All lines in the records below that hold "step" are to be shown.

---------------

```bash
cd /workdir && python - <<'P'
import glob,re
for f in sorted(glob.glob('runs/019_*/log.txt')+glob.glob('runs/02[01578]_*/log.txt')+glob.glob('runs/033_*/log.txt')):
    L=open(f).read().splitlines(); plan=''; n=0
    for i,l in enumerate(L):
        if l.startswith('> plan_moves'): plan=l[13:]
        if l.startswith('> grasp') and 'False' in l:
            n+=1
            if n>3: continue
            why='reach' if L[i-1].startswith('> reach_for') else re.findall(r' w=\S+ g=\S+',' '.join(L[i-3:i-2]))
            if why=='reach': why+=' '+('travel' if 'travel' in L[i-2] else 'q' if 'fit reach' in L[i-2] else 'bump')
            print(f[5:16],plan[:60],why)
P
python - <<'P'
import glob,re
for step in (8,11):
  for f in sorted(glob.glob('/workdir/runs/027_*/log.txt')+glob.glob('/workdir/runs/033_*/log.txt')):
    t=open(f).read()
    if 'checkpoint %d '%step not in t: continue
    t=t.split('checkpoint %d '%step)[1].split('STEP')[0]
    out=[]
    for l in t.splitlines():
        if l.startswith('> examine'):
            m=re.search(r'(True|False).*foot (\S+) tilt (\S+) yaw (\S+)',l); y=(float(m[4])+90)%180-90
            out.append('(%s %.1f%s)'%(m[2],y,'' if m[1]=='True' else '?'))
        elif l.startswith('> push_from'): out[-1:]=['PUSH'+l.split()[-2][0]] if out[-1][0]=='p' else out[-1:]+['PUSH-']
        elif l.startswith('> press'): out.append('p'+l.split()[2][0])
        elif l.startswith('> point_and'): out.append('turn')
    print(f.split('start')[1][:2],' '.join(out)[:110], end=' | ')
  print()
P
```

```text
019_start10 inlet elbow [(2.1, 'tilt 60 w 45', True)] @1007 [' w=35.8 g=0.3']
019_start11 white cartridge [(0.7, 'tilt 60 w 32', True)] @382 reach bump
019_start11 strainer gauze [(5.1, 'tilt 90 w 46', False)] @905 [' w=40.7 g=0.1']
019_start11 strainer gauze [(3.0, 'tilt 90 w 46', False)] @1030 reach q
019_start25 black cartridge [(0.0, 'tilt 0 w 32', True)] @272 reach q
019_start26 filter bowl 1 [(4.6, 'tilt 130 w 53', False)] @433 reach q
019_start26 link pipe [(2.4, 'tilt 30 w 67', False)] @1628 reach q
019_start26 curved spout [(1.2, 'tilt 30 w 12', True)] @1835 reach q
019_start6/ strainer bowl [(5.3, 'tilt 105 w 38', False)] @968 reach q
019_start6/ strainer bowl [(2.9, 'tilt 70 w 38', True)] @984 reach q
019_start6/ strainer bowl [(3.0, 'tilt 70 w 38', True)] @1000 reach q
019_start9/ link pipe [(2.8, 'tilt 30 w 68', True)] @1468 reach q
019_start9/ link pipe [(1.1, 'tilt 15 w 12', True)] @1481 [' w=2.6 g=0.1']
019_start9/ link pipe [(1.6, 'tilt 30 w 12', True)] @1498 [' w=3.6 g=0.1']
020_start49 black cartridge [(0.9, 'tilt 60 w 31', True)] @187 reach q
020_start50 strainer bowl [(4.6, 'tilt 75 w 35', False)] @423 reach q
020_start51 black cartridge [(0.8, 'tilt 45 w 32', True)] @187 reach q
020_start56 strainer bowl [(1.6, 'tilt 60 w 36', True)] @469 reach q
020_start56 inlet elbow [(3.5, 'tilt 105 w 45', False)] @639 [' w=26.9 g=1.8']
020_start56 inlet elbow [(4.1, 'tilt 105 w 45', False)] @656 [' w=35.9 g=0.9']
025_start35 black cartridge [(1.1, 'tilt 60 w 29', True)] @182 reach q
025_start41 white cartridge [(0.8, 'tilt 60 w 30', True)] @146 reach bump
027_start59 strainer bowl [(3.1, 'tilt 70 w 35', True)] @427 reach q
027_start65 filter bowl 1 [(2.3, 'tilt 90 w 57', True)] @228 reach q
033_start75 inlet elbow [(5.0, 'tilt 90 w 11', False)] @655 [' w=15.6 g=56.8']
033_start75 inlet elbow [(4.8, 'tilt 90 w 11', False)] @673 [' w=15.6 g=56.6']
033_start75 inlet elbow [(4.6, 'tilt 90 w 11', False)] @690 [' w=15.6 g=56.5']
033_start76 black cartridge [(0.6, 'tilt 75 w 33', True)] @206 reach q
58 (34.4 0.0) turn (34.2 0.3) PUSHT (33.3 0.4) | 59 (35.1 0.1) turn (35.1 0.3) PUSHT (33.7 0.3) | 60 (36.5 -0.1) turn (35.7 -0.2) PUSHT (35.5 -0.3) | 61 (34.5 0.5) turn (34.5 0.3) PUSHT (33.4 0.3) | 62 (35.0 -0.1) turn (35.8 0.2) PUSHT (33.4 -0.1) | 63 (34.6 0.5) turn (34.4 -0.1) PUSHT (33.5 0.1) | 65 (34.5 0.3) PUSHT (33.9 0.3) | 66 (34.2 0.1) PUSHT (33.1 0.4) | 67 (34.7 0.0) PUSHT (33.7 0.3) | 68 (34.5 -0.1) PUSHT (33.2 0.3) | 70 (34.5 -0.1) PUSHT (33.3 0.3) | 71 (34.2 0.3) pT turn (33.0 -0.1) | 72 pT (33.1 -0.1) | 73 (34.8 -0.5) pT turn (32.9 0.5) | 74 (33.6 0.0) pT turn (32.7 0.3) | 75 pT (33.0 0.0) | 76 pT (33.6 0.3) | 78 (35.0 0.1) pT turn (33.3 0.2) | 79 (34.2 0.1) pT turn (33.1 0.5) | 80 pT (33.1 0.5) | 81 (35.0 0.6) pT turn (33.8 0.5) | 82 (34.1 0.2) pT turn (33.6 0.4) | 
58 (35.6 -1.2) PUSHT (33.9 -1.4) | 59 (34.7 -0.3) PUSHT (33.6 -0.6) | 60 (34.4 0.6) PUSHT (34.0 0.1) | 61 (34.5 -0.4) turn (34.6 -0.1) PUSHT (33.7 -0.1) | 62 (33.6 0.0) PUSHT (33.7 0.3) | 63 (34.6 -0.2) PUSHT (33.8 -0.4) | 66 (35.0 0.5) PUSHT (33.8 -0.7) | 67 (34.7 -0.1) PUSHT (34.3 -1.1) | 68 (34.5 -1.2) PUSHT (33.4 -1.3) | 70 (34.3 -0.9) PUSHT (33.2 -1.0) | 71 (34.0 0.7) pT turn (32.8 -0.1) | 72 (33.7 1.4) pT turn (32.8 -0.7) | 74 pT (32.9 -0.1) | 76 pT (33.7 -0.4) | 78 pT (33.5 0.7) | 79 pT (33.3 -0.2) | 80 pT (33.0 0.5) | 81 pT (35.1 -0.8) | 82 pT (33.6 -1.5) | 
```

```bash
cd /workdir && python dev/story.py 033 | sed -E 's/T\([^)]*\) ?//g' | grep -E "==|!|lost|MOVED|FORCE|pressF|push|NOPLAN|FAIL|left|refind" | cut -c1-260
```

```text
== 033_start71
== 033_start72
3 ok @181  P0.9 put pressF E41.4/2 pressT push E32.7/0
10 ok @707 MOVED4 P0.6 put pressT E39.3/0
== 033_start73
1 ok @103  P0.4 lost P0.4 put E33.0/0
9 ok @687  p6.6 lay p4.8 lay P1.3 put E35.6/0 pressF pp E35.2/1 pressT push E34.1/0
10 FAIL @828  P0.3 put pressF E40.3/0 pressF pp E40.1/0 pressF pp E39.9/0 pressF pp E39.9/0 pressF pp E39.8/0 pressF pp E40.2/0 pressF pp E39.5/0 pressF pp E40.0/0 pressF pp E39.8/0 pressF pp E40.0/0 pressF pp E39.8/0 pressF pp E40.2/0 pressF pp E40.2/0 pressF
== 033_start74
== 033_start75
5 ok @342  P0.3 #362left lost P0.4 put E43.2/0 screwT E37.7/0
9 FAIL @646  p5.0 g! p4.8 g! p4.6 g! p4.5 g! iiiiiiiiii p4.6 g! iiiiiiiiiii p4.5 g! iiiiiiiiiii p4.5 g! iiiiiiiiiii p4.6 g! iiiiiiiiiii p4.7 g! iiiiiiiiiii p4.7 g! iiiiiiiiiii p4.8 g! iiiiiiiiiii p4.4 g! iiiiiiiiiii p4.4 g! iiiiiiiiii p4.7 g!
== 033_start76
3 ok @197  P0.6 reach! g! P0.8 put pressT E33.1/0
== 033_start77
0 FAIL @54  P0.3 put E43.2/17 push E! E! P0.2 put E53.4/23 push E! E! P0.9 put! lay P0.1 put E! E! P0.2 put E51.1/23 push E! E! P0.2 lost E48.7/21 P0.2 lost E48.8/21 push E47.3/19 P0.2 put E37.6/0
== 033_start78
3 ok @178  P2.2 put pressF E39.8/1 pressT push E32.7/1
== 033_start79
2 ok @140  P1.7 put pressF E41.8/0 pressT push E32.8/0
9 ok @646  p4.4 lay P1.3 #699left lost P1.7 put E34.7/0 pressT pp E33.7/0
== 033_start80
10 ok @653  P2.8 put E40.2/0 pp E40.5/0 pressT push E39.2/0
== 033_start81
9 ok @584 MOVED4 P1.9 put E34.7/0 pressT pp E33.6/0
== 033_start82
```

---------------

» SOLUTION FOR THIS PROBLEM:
for step in (8,11):
    if 'checkpoint %d '%step not in t: continue
    t=t.split('checkpoint %d '%step)[1].split('STEP')[0]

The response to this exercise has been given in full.